Öğrenciler bu bahçede sebze ve meyve yitiştirecek
24 Haziran 2025 Salı - 11:22 Öğrenciler bu bahçede sebze ve meyve yitiştirecek Kastamonu’da ortaokul öğrencilerinin mevsimlik sebze meyveler ile çeşitli bilgiler yetiştireceği bahçe açıldı. Kastamonu’da bulunan Kurucaören Ortaokulunda geri dönüşüm uygulamaları, enerji tasarrufu, kompost yapımı gibi pek çok yenilikçi ve ekolojik çalışmaya ev sahipliği yapacak olan Sürdürülebilir Yaşam Atölye ve Bahçesi açıldı. Mevsimlik sebzeler, bitkiler ve doğal tarım uygulamalarıyla çocukların doğayı koruyarak yaşamayı öğrenecekleri bir alan olacak bahçenin açılışı, İl Milli Eğitim Müdürü Hasan Gümüş tarafından gerçekleştirdi. Açılışa Kurucaören Ortaokulu Müdürü Dilek Turan, Şube Müdürü Halil İbrahim Kara ile öğretmenler, öğrenciler ve veliler katıldı. Açılışta konuşan Kastamonu İl Milli Eğitim Müdürü Hasan Gümüş, sürdürülebilir yaşam bilincinin erken yaşta kazandırılmasının önemine dikkat çekerek, "Bugünün çocukları, yarının çevre koruyucuları olacak. Bu proje ile çocuklarımız doğayla iç içe, sorumluluk alarak üretmeyi, geri dönüşüm ve enerji tasarrufu gibi temel yaşam becerilerini kazanacaklar.

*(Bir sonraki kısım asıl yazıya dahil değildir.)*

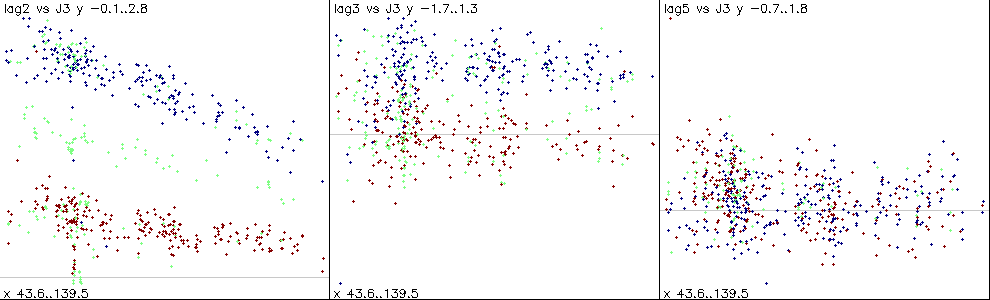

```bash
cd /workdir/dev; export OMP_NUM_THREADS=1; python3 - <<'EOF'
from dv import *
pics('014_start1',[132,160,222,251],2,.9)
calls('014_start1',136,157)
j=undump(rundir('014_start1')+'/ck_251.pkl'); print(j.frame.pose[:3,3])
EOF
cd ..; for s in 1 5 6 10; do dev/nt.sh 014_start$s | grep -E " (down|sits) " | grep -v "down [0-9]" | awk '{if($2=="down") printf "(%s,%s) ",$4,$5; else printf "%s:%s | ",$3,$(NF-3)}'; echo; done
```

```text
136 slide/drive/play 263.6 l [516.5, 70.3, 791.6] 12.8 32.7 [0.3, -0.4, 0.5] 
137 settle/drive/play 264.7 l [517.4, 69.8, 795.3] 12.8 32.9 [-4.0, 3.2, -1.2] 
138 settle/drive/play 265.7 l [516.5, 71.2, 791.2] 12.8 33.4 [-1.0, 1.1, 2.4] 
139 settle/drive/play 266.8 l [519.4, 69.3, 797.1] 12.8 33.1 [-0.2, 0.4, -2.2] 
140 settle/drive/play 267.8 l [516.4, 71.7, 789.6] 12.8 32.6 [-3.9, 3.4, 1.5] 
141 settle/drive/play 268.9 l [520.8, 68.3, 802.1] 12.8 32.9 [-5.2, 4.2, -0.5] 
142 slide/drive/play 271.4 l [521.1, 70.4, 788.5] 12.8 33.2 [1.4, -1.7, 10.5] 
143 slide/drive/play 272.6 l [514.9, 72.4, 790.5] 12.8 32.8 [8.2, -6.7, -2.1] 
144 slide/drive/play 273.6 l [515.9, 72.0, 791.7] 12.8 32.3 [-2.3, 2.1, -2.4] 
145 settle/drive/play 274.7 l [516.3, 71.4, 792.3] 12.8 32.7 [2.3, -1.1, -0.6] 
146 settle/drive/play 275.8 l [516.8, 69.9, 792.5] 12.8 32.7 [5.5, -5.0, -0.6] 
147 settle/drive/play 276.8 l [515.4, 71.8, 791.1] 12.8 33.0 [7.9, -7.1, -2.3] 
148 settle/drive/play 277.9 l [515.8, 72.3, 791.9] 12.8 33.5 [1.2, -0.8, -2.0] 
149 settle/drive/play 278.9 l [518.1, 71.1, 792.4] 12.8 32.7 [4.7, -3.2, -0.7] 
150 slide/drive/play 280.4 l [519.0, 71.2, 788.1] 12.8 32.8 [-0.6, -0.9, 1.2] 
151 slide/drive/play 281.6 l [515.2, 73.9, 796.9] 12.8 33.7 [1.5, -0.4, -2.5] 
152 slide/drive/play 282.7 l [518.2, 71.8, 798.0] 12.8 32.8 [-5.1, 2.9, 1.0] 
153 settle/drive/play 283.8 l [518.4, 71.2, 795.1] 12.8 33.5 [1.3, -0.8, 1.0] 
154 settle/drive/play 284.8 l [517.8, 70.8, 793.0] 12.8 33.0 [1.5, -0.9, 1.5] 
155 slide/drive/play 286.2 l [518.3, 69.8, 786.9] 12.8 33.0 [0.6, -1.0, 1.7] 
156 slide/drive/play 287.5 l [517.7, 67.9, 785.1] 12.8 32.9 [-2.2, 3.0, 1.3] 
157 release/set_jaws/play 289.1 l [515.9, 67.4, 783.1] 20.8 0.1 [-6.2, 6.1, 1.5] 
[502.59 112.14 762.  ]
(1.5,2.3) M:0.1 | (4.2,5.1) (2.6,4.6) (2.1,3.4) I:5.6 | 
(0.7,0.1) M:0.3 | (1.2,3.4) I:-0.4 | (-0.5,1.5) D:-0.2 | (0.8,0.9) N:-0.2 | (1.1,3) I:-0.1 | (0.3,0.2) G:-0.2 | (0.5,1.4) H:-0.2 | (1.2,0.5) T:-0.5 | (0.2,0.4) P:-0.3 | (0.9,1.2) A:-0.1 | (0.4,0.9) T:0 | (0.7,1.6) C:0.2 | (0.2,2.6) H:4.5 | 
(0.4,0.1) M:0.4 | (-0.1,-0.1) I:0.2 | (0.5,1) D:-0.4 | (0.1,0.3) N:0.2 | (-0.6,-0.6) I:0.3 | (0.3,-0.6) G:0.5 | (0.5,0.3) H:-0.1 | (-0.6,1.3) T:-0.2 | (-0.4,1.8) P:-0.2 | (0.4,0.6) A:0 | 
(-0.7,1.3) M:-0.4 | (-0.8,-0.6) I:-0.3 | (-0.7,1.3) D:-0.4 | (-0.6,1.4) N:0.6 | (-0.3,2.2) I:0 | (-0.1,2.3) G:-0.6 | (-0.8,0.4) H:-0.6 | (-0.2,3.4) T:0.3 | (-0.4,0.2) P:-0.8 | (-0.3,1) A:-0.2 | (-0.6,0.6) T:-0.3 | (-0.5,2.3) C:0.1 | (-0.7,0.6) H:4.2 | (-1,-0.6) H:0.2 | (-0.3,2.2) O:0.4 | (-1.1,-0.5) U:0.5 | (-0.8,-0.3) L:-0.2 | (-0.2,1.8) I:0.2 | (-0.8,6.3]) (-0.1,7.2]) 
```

Sürdürülebilir yaşam bilinciyle öğrencilerimiz akademik bilginin yanı sıra çevreye duyarlılık, toplumsal sorumluluk ve doğayla uyumlu yaşama becerilerini de elde edecektir" dedi. Sürdürülebilir Yaşam Atölyesi ve Bahçesi’nin, öğrencilerin uygulamalı öğrenme yoluyla kalıcı beceriler edinmelerine katkı sağlayacağını belirten Gümüş, emeği geçen okul idaresine, öğretmenlere ve projeye destek veren tüm paydaşlara teşekkür etti. Açılışın ardından Gümüş, beraberdekilerle birlikte öğrenciler eşliğinde atölye ve bahçeyi gezerek yapılan çalışmaları yerinde inceledi.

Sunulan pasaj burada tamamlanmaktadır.